Still not one serious attempt by an LNr to deal with the combined information below and provide even a weak argument to counter it.
Let's give it one more try;
Can anybody come up with a plausible scenario for Markham still being at 10th/Patton at 1:14 or 1:15 when she testified she left home "a little after 1" and the one block walk from her home on 9th street to the corner of 10th street and Patton would have taken her only 2, perhaps 3 minutes. Markham estimated in her testimony that she took the 1.15 bus to work every day.

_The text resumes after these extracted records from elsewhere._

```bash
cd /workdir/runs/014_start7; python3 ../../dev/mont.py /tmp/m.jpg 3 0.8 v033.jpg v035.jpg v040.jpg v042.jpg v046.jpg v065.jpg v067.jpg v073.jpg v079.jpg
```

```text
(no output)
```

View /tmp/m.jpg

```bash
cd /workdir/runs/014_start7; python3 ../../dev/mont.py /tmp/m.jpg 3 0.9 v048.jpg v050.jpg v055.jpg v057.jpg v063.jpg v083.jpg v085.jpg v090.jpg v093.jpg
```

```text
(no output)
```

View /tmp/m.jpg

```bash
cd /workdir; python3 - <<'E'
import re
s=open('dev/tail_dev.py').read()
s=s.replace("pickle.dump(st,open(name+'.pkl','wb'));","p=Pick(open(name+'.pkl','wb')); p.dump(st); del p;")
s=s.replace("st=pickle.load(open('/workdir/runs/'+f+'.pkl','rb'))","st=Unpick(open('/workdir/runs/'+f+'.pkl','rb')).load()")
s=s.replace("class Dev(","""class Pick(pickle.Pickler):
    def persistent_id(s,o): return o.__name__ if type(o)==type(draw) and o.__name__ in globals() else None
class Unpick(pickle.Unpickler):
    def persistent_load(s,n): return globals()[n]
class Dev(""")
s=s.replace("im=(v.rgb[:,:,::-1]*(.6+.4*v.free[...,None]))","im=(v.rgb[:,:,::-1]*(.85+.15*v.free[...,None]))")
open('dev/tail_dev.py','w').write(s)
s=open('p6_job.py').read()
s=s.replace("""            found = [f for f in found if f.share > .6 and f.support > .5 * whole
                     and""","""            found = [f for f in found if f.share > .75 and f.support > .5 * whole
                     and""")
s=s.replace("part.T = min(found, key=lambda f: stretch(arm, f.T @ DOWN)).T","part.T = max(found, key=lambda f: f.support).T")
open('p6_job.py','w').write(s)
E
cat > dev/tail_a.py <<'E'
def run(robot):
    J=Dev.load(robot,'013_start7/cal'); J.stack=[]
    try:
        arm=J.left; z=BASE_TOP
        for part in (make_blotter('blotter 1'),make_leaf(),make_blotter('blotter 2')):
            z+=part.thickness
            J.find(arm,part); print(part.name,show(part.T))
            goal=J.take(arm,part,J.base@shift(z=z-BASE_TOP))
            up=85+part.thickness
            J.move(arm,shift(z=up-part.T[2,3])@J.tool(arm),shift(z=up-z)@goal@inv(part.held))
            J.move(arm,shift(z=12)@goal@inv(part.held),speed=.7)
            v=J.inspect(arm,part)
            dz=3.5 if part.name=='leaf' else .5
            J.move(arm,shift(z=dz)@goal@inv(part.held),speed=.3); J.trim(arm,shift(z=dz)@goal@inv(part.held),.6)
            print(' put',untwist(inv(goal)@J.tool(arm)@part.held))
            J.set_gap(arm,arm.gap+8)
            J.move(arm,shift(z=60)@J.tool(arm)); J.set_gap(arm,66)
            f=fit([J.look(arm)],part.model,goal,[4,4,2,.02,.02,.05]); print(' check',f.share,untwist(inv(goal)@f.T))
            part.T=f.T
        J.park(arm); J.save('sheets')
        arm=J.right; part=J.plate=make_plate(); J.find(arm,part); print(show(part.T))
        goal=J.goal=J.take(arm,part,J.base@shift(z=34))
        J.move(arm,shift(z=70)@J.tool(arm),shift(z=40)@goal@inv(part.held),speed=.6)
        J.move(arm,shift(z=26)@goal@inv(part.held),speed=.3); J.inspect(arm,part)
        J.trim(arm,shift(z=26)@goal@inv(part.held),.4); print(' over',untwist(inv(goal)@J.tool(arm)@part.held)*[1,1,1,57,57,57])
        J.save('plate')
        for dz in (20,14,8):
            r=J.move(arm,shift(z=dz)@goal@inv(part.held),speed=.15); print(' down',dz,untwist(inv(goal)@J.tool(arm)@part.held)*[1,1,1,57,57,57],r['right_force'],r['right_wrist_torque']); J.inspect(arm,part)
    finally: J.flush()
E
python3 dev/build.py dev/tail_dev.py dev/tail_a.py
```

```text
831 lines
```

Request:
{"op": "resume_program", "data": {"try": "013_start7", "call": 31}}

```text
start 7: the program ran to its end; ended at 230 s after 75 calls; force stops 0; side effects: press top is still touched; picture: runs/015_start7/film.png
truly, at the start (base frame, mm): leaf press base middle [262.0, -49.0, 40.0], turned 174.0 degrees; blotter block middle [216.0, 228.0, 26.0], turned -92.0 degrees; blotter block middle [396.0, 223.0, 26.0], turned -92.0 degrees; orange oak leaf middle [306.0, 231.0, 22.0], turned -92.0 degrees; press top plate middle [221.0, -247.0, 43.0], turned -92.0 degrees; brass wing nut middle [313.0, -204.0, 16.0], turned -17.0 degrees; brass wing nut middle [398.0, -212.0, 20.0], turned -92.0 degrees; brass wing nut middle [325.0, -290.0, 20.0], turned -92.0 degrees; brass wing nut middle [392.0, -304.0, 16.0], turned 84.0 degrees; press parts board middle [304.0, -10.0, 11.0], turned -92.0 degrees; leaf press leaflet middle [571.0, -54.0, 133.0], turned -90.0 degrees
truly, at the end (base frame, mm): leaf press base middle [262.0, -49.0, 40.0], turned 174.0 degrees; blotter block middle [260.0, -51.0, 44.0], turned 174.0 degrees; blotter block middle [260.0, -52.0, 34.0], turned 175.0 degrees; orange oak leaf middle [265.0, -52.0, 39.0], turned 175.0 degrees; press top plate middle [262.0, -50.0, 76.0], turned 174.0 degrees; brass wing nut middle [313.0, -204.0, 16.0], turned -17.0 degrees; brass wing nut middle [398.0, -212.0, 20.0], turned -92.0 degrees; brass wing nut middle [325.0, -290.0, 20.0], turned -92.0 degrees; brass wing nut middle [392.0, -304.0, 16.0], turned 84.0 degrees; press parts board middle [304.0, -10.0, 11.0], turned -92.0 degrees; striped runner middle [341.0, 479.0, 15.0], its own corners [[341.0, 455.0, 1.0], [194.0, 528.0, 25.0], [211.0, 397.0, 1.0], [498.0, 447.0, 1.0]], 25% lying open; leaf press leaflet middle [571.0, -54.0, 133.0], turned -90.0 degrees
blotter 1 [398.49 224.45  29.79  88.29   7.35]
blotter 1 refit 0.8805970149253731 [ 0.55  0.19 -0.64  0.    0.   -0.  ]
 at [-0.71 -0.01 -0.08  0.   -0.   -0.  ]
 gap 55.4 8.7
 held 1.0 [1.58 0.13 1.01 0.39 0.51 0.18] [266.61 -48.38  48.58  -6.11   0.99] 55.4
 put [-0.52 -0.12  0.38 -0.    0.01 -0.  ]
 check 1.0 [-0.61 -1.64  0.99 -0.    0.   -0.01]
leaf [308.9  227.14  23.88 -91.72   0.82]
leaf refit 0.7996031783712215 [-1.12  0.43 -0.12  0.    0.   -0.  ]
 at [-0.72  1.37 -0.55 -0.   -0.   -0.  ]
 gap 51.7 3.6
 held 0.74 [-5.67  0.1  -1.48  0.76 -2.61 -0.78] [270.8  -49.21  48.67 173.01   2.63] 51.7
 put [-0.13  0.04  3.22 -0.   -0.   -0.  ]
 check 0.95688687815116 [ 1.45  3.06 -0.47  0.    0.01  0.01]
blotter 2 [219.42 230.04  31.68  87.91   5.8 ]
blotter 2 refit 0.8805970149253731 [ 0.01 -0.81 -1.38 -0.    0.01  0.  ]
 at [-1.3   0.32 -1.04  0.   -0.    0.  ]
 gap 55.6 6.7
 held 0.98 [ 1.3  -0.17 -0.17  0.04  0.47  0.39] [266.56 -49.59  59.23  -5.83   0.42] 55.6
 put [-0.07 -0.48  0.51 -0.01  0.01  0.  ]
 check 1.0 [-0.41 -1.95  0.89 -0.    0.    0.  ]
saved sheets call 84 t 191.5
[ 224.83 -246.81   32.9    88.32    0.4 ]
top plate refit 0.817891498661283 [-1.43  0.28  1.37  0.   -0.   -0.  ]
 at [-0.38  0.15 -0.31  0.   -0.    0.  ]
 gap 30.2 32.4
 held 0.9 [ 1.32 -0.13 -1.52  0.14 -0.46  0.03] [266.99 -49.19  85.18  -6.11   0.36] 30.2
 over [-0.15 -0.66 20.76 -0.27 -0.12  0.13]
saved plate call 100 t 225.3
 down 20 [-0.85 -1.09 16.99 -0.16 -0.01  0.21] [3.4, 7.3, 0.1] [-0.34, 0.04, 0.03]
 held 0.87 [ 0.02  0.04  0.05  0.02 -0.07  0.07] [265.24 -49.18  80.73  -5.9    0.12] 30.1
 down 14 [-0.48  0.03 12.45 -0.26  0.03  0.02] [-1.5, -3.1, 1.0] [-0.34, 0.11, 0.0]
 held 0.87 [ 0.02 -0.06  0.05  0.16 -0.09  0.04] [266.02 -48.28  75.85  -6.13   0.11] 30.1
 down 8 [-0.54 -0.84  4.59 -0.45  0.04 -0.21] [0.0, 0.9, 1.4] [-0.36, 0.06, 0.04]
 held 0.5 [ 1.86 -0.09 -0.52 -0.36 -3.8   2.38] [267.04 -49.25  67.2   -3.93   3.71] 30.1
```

And before you go there, yes I know that according to the bus schedule (which btw nobody has ever been able to show me) there was a bus at 1.12 and one at 1.22. It actually doesn't matter which bus Markham was talking about, because a walk of two blocks to the bus stop would have taken her no more than 6 minutes. So, if she left home "a little after 1" she would have easily been at the bus stop on Jefferson at around 1.15 and thus not at 10th/Patton. But even if she left home later than she said, how would she be able to see Tippit being shot at 1:14 or 1:15 when she was catching her regular bus to work on Jefferson at that same time? In other words, Tippit must have been shot earlier than 1.15, most likely around 1.06, because otherwise Markham could not have witnessed it.
The same thing goes for Bowley. He arrived after Tippit was killed. In his affidavit he said he picked up his daughter at R.L. Thornton School in Singing Hills at "about 12:55". School bells, in my experience, have a tendency to ring at the correct time every day! Now, let's also not forget that, after picking up his daughter, Bowley was also going to pick up his wife from work, to go on a family holiday and thus had every reason to be on time and be aware of the time! The drive from the school to 10th/Patton is about 7 miles long and takes roughly 13 minutes, depending on the route, making it absolutely possible and plausible for him to arrive at 10th street at 1.10 pm, like he said he did in his affidavit.
If one argues that Markham saw Tippit being killed at 1:14 or 1:15 it inescapebly means that Bowley's arrival at 10th/Patton also needs to be pushed back to - at the earliest - 1:17 or 1:18. This in turn would not only mean that he left his daughter waiting for him at school for some time, which is a foolish notion by itself, but it also does not square with his alleged radio call at 1:16 or the arrival of the ambulance shortly after he made that radio call.
Bowley also said in his affidavit that he saw the ambulance arrive and pick up Tippit's body just after his radio call (which he made within a minute or so after arriving on the scene). Hospital records show that Tippit was declared DOA at 1:15 at Methodist Hospital, on North Beckley, about 1,5 miles from the scene of the crime. DPD officer Davenport says in his report that, while en route, he saw and followed the ambulance to the hospital where he witnessed Tippit being declared dead at 1:15.
Markham's and Bowley's timelines alone justify, IMO, the conclusion that Tippit was in fact shot before 1:10 pm, which makes it nearly impossible for Oswald to have been there. But perhaps somebody can provide a plausible scenario for these two timelines to be wrong...? I'll wait and see, but I won't hold my breath.
Also, does anybody care to explain how this evidence relates to the DPD dispatcher's time calls from clocks which, according to Bowles, could be two minutes ahead or behind "official time" (whatever that means) and recorded on voice actived devices?
I bet you, not one LN is going to be willing or able to honestly discuss this timeline.